The trial court found that a hearing officer must make findings of fact and draw conclusions of law *707 and that the Administrative Procedures Act does not require individual findings of credibility as to each witness.
We find the trial judge's opinion to be accurate in this regard. An agency's finding of fact must provide a precise statement of the evidence which supports its ruling and the conclusions of law in order to facilitate appellate review. MCL 24.285; MSA 3.560(185); Consumers Power Co v Public Service Comm, 78 Mich. App. 581, 585; 261 NW2d 10 (1977).
It is not the function of a court on review to resolve conflicts in the evidence or to pass on credibility of witnesses. DeHart v State Bd of Registration in Podiatry, 97 Mich. App. 307, 316; 293 NW2d 806 (1980).
The trial court used the proper standard of review in that it determined that the decision was authorized by law and was supported by competent, material and substantial evidence on the whole record. Const 1963, art 6, § 28; DeHart, supra.
The second issue raised by the appellant is whether the law was discriminatorily enforced against him. He argues that, while he admittedly failed to perform the hydrogeological studies required by MCL 299.414(2); MSA 13.29(14)(2), approximately fifty of the perhaps one hundred landfills in Inspector Heyt's jurisdiction had never conducted hydrogeological surveys or engineering plans and that therefore the DNR was discriminatorily enforcing the law by requiring him to do so.
In People v Gillespie, 41 Mich. App. 748, 750-751; 201 NW2d 104 (1972), this Court held:
The United States Constitution forbids the discriminatory enforcement of nondiscriminatory laws. Yick Wo v Hopkins, 118 U.S. 356; 6 S. Ct. 1064; *708 30 L. Ed. 220 (1886). However, the conscious exercise of some selectivity in the enforcement of a law is not, in itself, a Federal constitutional violation. In order to be a violation of equal protection, the selection must be based upon race, religion, or some other arbitrary classification. Oyler v Boles, 368 U.S. 448; 82 S. Ct. 501; 7 L. Ed. 2d 446 (1962). This latter element of intentional or purposeful discrimination will not be presumed. There must be an affirmative showing of clear and intentional discrimination. Snowden v Hughes, 321 U.S. 1; 64 S. Ct. 397; 88 L. Ed. 497 (1943).
See also Sponick v Detroit Police Dep't, 49 Mich. App. 162, 205-206; 211 NW2d 674 (1973).
We find no showing of clear and intentional discrimination. We find that the DNR has not yet achieved one hundred percent compliance with the law by landfills in that district, that by denial of this application the DNR was seeking better compliance by all landfills, and that such action did not amount to discrimination.
The last issue involves the appellant's claim that the hearing examiner rejected appellant's evidence that no water pollution existed. His evidence was that conservation officer Rumsey testified that he observed no groundwater problems on the site.
The appellant misread the hearing examiner's position.
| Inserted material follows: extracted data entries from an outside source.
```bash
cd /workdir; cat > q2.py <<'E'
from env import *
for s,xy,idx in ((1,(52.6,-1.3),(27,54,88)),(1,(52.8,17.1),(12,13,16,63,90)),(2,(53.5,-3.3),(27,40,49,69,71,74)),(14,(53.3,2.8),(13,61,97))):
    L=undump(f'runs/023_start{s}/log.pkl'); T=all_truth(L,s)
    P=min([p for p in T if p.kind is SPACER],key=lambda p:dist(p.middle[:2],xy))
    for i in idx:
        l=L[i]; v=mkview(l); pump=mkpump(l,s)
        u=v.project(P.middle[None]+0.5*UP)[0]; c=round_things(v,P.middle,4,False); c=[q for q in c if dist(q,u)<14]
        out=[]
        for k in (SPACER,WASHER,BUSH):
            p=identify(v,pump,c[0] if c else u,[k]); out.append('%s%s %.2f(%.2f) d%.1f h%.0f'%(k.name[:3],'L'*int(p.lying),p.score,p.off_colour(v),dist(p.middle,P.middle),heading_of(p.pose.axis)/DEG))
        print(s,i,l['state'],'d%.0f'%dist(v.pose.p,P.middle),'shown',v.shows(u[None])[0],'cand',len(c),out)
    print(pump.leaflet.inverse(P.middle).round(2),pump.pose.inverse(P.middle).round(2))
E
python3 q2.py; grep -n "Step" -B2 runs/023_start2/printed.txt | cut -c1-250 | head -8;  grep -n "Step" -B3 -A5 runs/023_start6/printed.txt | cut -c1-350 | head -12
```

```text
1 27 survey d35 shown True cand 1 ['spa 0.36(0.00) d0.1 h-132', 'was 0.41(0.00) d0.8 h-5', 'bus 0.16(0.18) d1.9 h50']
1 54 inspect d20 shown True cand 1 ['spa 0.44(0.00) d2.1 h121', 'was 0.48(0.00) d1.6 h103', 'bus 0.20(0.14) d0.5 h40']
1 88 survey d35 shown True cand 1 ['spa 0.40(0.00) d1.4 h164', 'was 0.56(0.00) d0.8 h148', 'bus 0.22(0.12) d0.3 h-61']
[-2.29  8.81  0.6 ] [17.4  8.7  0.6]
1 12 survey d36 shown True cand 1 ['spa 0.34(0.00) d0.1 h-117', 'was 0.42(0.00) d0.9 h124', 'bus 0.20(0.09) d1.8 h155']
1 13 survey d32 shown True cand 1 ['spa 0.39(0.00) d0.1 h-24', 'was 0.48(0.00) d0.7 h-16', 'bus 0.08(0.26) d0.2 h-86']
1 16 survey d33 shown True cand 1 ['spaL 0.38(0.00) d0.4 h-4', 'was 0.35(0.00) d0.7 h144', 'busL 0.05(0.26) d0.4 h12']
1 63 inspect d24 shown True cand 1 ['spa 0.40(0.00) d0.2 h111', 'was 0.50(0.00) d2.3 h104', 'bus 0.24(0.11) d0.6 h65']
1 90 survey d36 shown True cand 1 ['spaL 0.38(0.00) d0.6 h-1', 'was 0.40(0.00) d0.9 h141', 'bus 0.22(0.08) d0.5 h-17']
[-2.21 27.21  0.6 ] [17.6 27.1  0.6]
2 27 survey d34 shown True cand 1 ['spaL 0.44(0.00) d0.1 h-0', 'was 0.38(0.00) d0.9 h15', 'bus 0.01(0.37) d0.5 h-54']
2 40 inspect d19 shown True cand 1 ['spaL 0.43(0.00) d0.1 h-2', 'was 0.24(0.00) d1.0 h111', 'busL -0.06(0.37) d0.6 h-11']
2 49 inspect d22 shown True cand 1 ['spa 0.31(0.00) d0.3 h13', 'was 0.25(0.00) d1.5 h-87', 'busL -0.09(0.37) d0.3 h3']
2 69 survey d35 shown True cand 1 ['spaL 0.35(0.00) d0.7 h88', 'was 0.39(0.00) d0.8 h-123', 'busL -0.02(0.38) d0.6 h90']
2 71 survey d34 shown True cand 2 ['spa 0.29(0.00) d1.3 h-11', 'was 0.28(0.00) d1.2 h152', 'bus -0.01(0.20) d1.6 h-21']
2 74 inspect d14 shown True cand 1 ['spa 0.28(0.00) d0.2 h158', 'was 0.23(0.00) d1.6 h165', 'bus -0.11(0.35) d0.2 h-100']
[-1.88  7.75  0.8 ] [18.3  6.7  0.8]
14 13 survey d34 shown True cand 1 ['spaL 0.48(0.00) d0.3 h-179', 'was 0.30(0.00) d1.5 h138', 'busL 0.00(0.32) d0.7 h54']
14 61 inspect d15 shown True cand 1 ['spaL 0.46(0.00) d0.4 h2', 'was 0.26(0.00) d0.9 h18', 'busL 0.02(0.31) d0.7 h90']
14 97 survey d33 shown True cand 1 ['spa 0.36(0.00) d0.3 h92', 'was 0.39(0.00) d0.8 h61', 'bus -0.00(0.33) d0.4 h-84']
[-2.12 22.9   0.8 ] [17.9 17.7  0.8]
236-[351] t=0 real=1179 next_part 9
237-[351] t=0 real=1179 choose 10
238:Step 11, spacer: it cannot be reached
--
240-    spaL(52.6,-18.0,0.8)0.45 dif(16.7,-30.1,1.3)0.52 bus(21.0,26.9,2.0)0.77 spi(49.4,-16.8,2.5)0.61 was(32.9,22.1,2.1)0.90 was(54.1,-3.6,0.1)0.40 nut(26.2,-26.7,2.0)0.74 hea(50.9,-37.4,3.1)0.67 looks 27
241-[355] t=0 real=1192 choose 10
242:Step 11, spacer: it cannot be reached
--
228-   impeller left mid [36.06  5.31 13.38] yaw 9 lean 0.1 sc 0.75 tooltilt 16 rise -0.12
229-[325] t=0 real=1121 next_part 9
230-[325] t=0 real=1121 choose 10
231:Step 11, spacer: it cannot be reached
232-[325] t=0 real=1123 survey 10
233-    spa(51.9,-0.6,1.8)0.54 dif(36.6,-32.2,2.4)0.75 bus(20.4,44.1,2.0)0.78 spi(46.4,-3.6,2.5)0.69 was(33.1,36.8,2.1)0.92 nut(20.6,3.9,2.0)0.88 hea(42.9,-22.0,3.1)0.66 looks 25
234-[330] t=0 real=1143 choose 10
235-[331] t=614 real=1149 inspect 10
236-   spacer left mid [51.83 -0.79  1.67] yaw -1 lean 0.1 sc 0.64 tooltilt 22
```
The hearing examiner found "the condition of the immediate groundwater and potential for contamination are not and cannot be known until a hydrogeologic study is done and monitoring wells are in place."
The hearing officer did not reject appellant's evidence. He found that the only evidence which would determine the question would be a hydrogeological survey which appellant had not performed.
Affirmed.
BRONSON, J., did not participate.
NOTES
[*] Circuit judge, sitting on the Court of Appeals by assignment.